Dr. Pamela Douglas
Professor Computational Neuroscience in Los Angeles, CA
Dr. Pamela Douglas's expertise has been featured in workshops and presentations, several on YouTube. She has collaborated with esteemed institutions and organizations such as the Biomedical Science Research and Training Centre, Cosyne Talks, the Institute for Pure & Applied Mathematics, and the National Institutes of Health Center for Multimodal Neuroimaging. Through these partnerships, she has contributed to the dissemination of cutting-edge research and the advancement of knowledge in neuroscience. Dr. Douglas's work expands our understanding of the brain and serves as a catalyst for progress in artificial intelligence, generative models, and functional MRI. Her speaking engagements and collaborations demonstrate her commitment to sharing insights, fostering interdisciplinary dialogue, and inspiring advancements in the scientific community. Pamela Douglas's interests lie in the fascinating realm of computational neuroscience, where she explores the brain's remarkable ability to organize itself and generate 1/f spectral rhythms that mirror the surrounding environment. Her research suggests that this mirroring function optimises learning capabilities while reducing the brain's energy requirements for modelling the environment.
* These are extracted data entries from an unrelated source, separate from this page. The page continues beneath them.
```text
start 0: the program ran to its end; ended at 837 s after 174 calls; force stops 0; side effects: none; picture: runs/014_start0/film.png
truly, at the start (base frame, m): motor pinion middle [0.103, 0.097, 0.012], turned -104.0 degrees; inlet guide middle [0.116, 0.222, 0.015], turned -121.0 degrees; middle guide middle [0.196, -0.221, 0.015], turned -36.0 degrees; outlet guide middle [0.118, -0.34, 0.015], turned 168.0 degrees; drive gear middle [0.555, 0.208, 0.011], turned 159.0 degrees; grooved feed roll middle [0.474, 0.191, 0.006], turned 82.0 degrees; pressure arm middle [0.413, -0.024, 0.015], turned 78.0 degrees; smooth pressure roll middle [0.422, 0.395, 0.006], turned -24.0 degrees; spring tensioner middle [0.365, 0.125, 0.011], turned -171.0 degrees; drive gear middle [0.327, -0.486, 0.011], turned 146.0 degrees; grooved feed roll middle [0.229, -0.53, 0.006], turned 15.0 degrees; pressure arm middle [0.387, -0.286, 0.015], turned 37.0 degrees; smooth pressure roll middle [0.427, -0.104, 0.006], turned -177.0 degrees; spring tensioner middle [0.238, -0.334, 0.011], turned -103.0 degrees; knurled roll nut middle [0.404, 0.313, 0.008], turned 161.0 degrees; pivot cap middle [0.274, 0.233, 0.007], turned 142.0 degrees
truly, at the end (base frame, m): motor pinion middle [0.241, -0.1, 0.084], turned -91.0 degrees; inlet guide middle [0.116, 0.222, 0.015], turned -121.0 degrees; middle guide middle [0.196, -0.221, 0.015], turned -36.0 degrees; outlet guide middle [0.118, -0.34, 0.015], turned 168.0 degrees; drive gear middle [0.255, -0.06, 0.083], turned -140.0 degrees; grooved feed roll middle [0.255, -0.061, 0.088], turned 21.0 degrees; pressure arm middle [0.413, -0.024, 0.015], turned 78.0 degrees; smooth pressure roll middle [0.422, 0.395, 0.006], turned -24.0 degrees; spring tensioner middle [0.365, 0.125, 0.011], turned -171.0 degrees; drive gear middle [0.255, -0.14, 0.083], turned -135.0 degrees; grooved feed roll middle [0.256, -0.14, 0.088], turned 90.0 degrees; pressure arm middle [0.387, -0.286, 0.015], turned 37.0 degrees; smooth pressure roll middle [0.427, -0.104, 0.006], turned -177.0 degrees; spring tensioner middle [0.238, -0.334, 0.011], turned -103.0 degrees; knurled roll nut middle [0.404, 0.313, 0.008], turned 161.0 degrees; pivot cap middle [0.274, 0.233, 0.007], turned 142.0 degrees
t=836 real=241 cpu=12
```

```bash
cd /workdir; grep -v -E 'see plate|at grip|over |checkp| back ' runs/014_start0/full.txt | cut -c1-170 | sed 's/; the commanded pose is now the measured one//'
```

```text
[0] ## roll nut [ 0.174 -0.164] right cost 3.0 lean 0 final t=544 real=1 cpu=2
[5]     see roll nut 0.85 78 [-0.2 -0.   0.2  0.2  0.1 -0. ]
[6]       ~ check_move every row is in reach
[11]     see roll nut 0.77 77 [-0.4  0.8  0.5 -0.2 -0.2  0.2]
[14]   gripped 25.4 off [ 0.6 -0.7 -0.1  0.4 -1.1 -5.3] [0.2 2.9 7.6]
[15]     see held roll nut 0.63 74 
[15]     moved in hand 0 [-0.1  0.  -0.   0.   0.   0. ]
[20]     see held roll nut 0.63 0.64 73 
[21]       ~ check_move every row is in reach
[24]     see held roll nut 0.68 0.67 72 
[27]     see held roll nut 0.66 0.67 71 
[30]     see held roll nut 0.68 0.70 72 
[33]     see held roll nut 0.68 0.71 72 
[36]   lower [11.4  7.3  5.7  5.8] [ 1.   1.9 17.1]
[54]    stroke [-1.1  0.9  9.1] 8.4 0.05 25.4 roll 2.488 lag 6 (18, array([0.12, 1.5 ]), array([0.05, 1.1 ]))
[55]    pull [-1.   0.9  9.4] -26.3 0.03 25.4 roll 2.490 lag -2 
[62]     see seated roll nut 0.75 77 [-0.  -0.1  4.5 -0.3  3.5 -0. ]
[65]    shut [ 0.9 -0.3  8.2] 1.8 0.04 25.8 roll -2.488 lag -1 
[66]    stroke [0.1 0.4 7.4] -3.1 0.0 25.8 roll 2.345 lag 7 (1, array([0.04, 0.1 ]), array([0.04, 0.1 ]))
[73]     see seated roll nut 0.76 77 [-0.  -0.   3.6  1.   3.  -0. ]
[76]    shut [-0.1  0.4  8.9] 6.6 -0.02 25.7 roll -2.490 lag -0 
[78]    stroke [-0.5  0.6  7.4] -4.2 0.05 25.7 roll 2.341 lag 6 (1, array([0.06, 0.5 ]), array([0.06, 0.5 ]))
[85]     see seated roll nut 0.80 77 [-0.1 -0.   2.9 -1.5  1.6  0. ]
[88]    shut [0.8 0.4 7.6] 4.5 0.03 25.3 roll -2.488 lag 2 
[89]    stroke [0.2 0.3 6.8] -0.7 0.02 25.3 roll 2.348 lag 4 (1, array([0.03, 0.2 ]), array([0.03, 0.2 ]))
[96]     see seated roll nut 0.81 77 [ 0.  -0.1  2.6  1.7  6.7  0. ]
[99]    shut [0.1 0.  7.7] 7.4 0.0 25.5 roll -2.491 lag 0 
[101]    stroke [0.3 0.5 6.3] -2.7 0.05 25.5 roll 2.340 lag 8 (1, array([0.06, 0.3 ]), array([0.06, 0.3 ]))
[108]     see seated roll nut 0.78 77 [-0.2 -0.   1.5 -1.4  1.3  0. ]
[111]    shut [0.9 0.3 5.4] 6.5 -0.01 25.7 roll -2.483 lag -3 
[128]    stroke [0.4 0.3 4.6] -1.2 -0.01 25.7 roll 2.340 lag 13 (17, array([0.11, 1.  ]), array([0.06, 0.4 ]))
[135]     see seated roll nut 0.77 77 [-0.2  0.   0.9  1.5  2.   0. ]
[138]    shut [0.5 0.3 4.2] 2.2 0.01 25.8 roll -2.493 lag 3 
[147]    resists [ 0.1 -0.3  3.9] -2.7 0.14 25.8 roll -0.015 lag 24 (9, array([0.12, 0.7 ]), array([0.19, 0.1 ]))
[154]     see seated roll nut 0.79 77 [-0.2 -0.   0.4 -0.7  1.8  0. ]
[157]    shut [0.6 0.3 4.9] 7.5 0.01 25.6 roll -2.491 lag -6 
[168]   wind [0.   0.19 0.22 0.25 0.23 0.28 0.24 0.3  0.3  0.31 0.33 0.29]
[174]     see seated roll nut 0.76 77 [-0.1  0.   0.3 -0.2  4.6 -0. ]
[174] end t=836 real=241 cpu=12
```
Douglas has employed various empirical data collection methods throughout her career, including transcranial ultrasound, functional magnetic resonance imaging (fMRI), and electroencephalography (EEG). Combining these datasets, she creates cognitive computational models that enable a deeper understanding of brain function. Additionally, she applies pattern classification tools to evaluate representational patterns in fMRI data, utilizing decoding frameworks as parameters for analysis. In addition to her groundbreaking research, Dr. Pamela actively shares knowledge and advancements with her peers through speaking engagements and lectures. She has dedicated significant time to educating others on topics such as artificial intelligence, generative models, functional MRI, and other areas of neuroscience. Some notable speaking engagements she has participated in include "Explainable AI in Neuro-Imaging: Challenges and Future Directions" and "Beyond Linear Decoding: Introduction to Deep Learning Methods."